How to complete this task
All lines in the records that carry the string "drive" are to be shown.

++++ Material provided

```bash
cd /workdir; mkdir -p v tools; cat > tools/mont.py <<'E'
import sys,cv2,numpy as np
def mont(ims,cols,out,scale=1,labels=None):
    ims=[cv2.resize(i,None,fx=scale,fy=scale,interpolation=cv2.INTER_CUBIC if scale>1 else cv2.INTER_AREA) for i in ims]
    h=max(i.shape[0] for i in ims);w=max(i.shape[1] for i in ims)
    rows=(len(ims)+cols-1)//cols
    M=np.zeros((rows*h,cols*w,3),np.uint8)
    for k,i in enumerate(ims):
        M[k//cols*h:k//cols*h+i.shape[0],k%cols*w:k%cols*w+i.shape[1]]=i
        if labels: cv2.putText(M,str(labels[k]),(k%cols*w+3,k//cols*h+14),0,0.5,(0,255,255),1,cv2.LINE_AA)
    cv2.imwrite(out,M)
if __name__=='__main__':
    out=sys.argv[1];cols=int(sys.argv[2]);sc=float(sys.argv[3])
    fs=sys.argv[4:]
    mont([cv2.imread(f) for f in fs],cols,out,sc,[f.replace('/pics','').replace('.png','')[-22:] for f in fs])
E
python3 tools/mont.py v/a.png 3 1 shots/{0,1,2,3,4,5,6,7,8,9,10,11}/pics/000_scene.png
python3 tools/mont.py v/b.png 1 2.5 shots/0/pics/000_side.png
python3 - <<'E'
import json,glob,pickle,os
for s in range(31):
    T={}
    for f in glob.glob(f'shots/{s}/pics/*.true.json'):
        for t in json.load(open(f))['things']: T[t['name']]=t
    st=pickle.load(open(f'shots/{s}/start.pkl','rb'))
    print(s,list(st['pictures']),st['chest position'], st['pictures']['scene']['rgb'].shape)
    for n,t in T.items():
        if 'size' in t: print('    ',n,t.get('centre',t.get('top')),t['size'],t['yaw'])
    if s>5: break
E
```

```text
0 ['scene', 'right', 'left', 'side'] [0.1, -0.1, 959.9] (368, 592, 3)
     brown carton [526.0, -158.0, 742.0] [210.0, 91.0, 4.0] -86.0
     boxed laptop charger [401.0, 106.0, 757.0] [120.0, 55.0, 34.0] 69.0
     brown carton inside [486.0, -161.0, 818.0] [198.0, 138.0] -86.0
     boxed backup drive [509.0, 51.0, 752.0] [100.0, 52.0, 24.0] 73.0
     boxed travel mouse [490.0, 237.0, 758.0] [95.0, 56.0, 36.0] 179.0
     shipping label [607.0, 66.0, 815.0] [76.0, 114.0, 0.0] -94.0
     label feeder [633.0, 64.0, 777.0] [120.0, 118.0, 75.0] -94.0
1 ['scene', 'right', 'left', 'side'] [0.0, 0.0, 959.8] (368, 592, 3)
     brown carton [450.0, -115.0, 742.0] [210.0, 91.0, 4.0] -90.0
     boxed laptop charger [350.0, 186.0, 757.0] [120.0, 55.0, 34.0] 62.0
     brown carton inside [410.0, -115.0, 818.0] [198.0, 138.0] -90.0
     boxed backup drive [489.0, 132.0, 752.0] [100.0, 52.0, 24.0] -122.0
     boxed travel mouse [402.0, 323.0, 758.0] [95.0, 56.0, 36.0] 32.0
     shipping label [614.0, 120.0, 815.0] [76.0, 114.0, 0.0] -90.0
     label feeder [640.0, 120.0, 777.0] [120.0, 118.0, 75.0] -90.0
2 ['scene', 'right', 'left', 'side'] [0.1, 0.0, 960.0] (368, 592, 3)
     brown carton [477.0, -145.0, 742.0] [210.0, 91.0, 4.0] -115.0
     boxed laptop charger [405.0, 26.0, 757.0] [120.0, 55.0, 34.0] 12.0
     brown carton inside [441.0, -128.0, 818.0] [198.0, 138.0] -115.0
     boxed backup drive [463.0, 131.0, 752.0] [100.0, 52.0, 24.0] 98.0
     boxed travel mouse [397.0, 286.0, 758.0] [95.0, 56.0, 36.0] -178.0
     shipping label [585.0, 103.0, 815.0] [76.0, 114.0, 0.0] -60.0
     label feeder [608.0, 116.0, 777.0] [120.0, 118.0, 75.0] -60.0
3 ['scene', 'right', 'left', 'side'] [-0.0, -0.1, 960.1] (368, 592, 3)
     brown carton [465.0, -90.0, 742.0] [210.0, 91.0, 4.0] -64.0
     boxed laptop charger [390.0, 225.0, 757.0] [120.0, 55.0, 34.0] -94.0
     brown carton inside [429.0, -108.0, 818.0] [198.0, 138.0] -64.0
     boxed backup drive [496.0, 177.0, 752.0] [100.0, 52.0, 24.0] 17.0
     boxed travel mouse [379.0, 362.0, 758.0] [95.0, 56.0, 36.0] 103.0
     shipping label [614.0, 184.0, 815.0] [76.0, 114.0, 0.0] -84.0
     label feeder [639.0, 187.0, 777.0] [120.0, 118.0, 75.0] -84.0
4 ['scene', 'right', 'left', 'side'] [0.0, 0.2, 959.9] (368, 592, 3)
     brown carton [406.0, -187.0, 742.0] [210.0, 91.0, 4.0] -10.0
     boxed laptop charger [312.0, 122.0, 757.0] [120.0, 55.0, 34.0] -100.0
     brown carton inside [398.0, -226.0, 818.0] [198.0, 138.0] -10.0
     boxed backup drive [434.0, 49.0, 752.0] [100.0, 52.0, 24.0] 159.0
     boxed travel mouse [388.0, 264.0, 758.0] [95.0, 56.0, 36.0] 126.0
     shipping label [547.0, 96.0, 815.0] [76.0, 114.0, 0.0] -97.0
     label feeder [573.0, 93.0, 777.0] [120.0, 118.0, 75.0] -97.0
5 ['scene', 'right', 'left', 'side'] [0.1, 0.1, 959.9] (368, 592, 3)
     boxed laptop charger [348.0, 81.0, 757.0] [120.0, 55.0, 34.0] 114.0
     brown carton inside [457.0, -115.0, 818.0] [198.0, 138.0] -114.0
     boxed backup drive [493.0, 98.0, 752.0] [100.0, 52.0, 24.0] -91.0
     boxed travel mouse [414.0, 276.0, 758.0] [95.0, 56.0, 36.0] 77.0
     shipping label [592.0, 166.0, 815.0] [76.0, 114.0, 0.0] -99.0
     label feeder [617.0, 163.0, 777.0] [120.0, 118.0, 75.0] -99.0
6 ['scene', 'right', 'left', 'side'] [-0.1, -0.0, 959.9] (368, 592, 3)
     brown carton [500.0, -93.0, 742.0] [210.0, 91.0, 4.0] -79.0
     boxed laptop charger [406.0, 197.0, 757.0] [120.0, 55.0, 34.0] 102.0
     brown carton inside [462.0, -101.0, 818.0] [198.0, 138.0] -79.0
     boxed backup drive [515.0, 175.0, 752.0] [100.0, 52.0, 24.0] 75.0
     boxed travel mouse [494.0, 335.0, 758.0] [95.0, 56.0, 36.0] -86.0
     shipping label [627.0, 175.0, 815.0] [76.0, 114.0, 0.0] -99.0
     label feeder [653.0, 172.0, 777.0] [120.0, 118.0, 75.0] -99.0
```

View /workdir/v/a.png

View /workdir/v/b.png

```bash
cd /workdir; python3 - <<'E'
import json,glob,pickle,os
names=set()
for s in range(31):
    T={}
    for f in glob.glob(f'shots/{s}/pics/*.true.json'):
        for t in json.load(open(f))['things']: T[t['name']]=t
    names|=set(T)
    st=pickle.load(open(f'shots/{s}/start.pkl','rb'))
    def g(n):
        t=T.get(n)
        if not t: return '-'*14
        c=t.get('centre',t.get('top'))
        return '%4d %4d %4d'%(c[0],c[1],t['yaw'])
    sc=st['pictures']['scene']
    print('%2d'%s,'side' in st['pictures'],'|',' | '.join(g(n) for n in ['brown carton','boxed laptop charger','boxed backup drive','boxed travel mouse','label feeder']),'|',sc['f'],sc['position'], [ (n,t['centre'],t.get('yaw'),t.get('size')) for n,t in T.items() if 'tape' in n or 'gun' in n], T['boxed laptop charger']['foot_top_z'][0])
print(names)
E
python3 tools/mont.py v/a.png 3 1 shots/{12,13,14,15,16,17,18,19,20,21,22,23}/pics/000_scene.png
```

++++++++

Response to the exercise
     boxed backup drive [509.0, 51.0, 752.0] [100.0, 52.0, 24.0] 73.0
     boxed backup drive [489.0, 132.0, 752.0] [100.0, 52.0, 24.0] -122.0
     boxed backup drive [463.0, 131.0, 752.0] [100.0, 52.0, 24.0] 98.0
     boxed backup drive [496.0, 177.0, 752.0] [100.0, 52.0, 24.0] 17.0
     boxed backup drive [434.0, 49.0, 752.0] [100.0, 52.0, 24.0] 159.0
     boxed backup drive [493.0, 98.0, 752.0] [100.0, 52.0, 24.0] -91.0
     boxed backup drive [515.0, 175.0, 752.0] [100.0, 52.0, 24.0] 75.0
    print('%2d'%s,'side' in st['pictures'],'|',' | '.join(g(n) for n in ['brown carton','boxed laptop charger','boxed backup drive','boxed travel mouse','label feeder']),'|',sc['f'],sc['position'], [ (n,t['centre'],t.get('yaw'),t.get('size')) for n,t in T.items() if 'tape' in n or 'gun' in n], T['boxed laptop charger']['foot_top_z'][0])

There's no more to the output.